Gleich um 13,5 Prozent rauschte der Börsenkurs von Dormakaba in die Tiefe, als am 29. November der Abgang von Sabrina Soussan nach nur acht Monaten als CEO verkündet wurde – ein ziemlich einmaliger Vorgang in der Schweizer Börsengeschichte.
"Ich bedaure, dass sie geht. Aus meiner Sicht hat sie eine sehr wertvolle Strategie definiert, sie hatte Mut zu verändern. Das wollten wir", sagt VR-Präsident Riet Cadonau. Offiziell begründet wurde der Abgang mit der "bedeutenden beruflichen Gelegenheit" für Soussan, CEO des dreimal grösseren Versorgungskonzerns Suez in ihrer Heimat Frankreich zu werden.
Der lange Schatten von Cadonau
Intern freilich hört man anderes. Soussan sei mit der kurzen Leine von Cadonau nicht zurechtgekommen, heisst es aus ihrem Umfeld (sie selber wollte sich auf Anfrage nicht äussern). Cadonau war in seiner Doppelrolle als CEO und VR-Präsident jahrelang der unumstrittene starke Mann im Konzern. Soussan arbeitete eine neue Strategie, neue Prozesse und neue Strukturen aus.
Cadonau begleitete den Prozess als «Sparringspartner», wie er sagt: mit 14-tägigen Jours fixes und zahlreichen Telefonaten dazwischen. Atmosphärisch habe es keine Spannungen gegeben, «bei Sachthemen hatten wir Diskussionen, da haben wir immer zielführende Lösungen gefunden», sagt er.

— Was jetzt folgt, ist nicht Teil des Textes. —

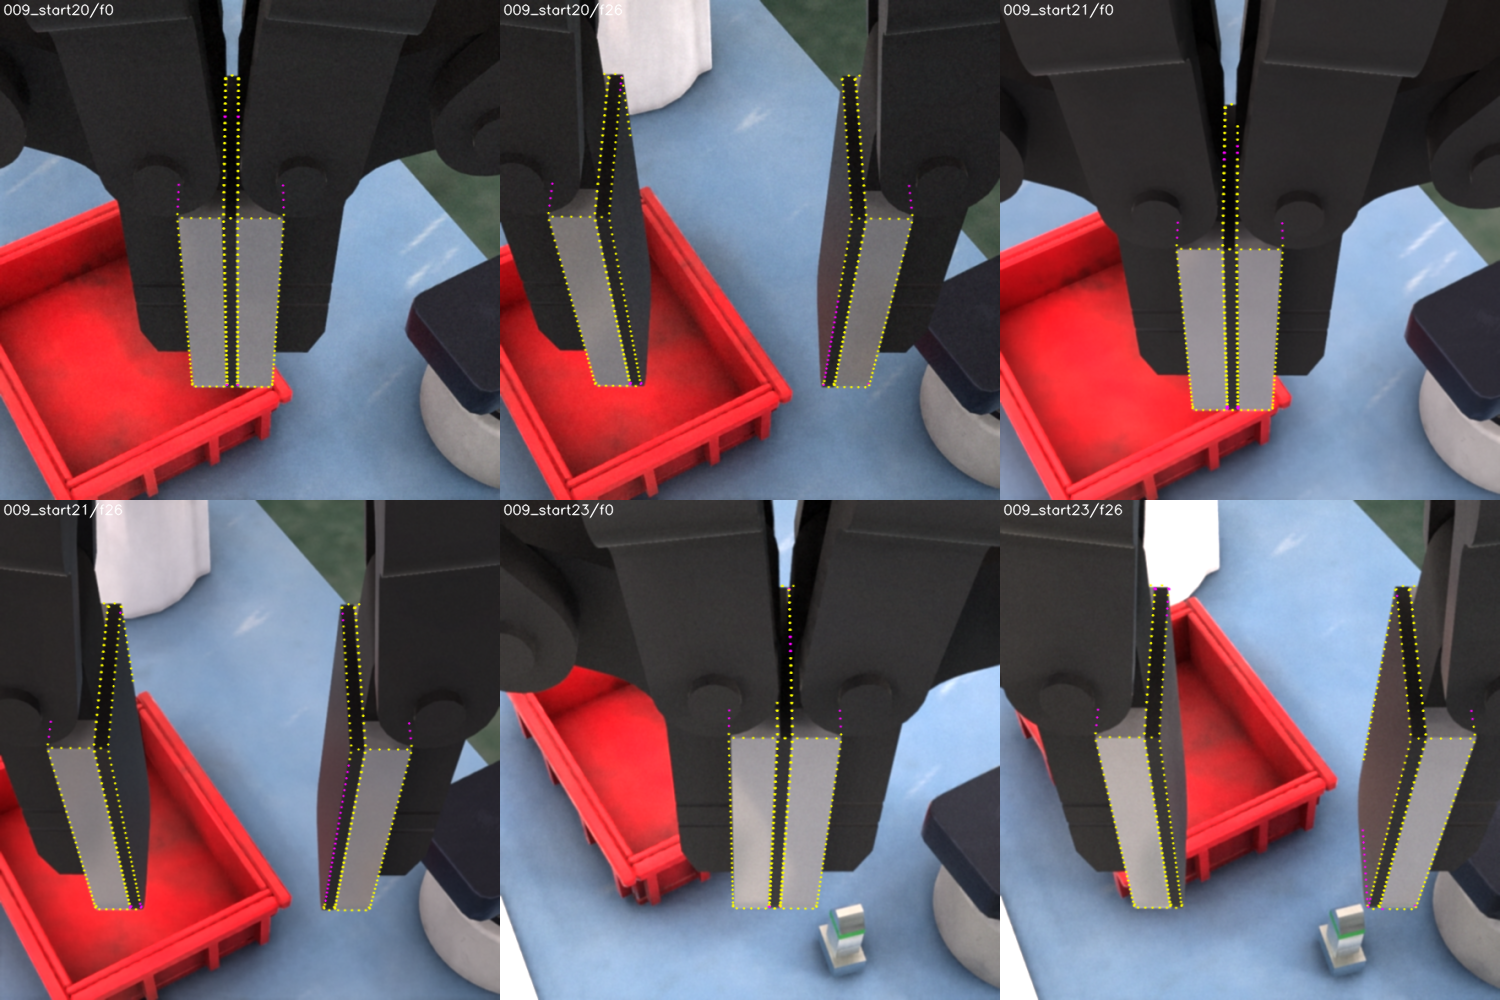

Weiter zerpflückt wurden Soussans Ideen in einer Arbeitsgruppe für Strategie, bestehend aus Cadonau und den beiden Verwaltungsräten John Heppner und John Liu. Am Schluss hat sich auch noch das Gesamtboard mit dem Programm «intensiv befasst und es konstruktiv hinterfragt», so nennt es Cadonau.
Nicht weniger als drei VR-Sitzungen, eine davon mehrtägig, brauchte es, bis Soussan ihre Vorschläge durchbrachte. Dass die Autozulieferindustrie, aus der sie stammt, deutlich schneller tickt als die Gebäudetechnik, dass die Rolle des Aufsichtsrats in ihrer langjährigen Wahlheimat Deutschland eine ganz andere ist als die eines Schweizer VR, mag auch mitgespielt haben dabei, dass beide Seiten nicht zusammenfanden.
Und vielleicht auch das Ego: Am Capital Markets Day im November legte Soussan die Schwächen von Dormakaba schonungslos offen. Zu verantworten hatte diese ihr Vorgänger Cadonau. Dem eilt der Ruf voraus, wenig kritikfähig zu sein.
Investoren bleiben skeptisch
Am 5. Oktober, nach den ersten Gerüchten über einen Abgang, nahm der VR Soussan noch ein Treuegelübde ab. Doch die Umsetzung der Strategie, etwa der Abbau der konzernweit 70 (!) ERP-Systeme auf die üblichen ein bis zwei oder die Reduktion der 25'000 Zulieferer (das sind pro Mitarbeiter 1,7 Lieferanten!), hätte noch mehr Diskussionen und Energie erfordert.
Diesen Schnauf wollte Marathonläuferin Soussan nicht mehr aufbringen. Hätte sie erst in ein, zwei Jahren zermürbt aufgegeben, würde sie als gescheitert gelten. So zog sie jetzt die Reissleine. Die Umsetzung liegt nun am designierten CEO Jim-Heng Lee. Er war 2020 Soussans interner Gegenkandidat für den Chefposten. Dass die Investoren dem Singapurer diese Rolle nicht zutrauen, zeigt die Börsenreaktion.
Dieser Artikel erschien zuerst im Digitalangebot der "Handelszeitung" unter dem Titel: "Dormakaba: Warum Sabrina Soussan die Reissleine zog"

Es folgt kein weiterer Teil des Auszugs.